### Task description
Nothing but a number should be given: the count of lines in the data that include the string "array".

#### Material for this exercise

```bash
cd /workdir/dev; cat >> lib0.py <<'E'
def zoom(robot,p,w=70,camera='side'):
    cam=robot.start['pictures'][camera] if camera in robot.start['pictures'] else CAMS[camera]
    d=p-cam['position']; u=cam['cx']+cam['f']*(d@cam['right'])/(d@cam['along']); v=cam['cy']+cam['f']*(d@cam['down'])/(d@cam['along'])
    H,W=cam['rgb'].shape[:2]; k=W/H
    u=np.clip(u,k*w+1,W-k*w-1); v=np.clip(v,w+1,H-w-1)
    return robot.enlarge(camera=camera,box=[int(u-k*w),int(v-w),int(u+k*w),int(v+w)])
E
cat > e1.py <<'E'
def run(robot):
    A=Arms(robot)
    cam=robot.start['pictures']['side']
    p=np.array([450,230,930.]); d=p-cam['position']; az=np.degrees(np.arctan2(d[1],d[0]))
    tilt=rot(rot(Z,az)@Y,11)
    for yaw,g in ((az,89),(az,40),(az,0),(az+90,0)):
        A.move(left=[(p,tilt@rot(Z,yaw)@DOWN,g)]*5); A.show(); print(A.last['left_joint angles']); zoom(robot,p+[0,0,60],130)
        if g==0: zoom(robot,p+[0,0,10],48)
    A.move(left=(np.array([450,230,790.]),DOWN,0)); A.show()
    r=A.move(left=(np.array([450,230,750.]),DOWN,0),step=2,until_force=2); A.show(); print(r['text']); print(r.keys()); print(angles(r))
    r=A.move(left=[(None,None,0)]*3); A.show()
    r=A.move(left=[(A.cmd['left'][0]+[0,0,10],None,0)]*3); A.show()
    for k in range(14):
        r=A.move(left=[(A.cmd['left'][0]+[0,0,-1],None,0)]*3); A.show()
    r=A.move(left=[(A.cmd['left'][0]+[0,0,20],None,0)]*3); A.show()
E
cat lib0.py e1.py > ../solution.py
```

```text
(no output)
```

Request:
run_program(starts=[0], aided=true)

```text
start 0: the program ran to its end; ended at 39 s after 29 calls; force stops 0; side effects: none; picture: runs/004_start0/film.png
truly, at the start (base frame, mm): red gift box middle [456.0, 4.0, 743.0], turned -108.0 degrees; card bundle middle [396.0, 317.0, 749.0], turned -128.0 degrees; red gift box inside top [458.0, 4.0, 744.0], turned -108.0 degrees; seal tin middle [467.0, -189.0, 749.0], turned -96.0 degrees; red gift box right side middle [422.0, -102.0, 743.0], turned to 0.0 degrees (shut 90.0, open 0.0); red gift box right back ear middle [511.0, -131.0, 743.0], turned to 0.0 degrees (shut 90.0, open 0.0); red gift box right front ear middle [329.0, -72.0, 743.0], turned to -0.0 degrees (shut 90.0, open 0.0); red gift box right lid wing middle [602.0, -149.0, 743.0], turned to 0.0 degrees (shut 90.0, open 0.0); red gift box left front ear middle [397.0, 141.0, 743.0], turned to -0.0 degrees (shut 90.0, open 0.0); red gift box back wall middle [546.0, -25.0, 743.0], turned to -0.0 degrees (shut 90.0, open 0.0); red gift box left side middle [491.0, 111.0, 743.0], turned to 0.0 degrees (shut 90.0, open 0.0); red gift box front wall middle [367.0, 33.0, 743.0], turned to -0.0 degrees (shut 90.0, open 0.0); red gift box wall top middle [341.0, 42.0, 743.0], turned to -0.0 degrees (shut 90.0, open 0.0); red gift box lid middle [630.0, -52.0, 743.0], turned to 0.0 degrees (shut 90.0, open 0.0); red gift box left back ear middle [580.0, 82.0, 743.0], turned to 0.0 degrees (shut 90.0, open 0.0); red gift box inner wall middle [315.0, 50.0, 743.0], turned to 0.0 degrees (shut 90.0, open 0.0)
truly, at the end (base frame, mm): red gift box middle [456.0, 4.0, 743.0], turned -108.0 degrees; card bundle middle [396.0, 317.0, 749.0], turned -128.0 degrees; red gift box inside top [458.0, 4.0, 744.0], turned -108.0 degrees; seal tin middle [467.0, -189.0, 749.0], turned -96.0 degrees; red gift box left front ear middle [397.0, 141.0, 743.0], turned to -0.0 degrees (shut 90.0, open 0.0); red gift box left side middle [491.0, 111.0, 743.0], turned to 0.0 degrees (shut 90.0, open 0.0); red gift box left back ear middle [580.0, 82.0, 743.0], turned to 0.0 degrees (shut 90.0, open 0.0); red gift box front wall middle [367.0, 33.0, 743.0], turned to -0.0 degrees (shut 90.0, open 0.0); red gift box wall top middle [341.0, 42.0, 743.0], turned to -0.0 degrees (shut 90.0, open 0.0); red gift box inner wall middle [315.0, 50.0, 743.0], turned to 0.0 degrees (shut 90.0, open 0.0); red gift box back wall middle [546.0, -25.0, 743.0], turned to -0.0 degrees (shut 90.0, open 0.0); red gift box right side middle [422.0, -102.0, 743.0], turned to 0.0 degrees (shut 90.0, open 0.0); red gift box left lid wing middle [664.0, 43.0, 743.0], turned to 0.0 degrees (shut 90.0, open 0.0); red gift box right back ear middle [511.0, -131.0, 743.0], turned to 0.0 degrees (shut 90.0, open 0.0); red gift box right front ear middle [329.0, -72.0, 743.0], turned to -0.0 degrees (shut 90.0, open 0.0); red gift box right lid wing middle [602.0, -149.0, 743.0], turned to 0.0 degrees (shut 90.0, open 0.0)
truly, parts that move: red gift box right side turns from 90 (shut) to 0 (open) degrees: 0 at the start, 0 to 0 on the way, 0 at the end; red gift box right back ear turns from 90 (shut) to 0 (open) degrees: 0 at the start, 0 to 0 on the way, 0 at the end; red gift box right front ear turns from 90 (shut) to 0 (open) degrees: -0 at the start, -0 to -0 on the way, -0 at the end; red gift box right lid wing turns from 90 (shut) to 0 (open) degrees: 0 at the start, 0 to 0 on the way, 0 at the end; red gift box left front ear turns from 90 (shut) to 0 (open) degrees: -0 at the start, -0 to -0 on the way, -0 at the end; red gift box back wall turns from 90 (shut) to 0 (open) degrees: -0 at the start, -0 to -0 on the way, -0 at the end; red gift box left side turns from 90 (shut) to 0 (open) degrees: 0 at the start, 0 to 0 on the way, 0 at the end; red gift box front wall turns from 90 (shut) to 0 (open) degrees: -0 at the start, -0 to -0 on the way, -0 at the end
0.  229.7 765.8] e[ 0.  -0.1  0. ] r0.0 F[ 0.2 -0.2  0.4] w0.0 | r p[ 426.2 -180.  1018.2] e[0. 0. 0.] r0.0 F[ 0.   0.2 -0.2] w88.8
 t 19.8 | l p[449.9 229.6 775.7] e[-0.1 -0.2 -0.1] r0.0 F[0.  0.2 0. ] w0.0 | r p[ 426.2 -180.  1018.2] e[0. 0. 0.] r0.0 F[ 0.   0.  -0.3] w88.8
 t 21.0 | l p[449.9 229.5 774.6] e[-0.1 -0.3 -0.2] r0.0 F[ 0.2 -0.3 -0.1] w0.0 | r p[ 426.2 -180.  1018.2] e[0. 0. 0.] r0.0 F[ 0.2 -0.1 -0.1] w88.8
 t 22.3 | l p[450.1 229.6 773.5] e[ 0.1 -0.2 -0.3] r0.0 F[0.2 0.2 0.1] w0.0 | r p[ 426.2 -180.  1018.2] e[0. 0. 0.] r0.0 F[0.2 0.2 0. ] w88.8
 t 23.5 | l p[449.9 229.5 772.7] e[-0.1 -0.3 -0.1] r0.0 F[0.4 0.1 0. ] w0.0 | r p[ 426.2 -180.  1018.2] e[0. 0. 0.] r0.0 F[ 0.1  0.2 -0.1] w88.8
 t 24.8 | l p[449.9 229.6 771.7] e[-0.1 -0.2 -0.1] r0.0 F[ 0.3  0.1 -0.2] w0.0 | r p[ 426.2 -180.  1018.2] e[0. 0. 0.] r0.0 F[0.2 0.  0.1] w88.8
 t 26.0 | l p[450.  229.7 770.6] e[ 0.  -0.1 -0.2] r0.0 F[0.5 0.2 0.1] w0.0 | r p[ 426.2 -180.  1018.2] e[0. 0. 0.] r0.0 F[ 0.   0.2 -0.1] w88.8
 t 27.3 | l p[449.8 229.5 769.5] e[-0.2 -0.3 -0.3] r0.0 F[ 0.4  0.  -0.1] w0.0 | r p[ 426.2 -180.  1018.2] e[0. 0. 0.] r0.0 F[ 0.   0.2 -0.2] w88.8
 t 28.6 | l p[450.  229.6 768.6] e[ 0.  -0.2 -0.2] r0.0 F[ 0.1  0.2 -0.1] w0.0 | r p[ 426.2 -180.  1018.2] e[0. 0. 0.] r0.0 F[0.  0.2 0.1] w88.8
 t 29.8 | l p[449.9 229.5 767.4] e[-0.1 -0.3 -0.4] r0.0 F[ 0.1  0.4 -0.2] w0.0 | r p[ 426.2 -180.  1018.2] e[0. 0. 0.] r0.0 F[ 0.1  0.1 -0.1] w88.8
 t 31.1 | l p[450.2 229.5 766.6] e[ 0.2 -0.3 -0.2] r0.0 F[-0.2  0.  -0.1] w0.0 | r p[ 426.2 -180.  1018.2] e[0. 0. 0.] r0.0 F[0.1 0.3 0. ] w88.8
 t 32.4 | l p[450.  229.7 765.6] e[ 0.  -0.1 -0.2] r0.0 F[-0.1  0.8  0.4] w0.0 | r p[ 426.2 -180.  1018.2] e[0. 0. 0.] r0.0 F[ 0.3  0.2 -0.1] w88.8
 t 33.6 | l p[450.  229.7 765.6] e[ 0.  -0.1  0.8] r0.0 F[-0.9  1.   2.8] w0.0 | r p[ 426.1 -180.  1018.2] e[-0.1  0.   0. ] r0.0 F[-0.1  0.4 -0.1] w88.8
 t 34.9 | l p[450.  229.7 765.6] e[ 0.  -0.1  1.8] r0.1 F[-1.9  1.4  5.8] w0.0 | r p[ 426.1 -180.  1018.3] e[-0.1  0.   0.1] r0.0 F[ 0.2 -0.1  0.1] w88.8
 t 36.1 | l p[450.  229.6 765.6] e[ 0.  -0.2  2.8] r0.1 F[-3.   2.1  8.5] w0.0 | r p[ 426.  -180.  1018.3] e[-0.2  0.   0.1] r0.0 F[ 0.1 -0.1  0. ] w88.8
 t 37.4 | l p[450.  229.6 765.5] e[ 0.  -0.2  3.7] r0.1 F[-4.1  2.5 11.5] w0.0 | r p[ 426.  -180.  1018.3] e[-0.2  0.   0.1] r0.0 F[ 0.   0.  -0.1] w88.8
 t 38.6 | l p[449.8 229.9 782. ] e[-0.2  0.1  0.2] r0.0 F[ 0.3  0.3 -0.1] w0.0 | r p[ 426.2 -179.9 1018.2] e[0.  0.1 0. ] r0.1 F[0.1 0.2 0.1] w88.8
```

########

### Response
3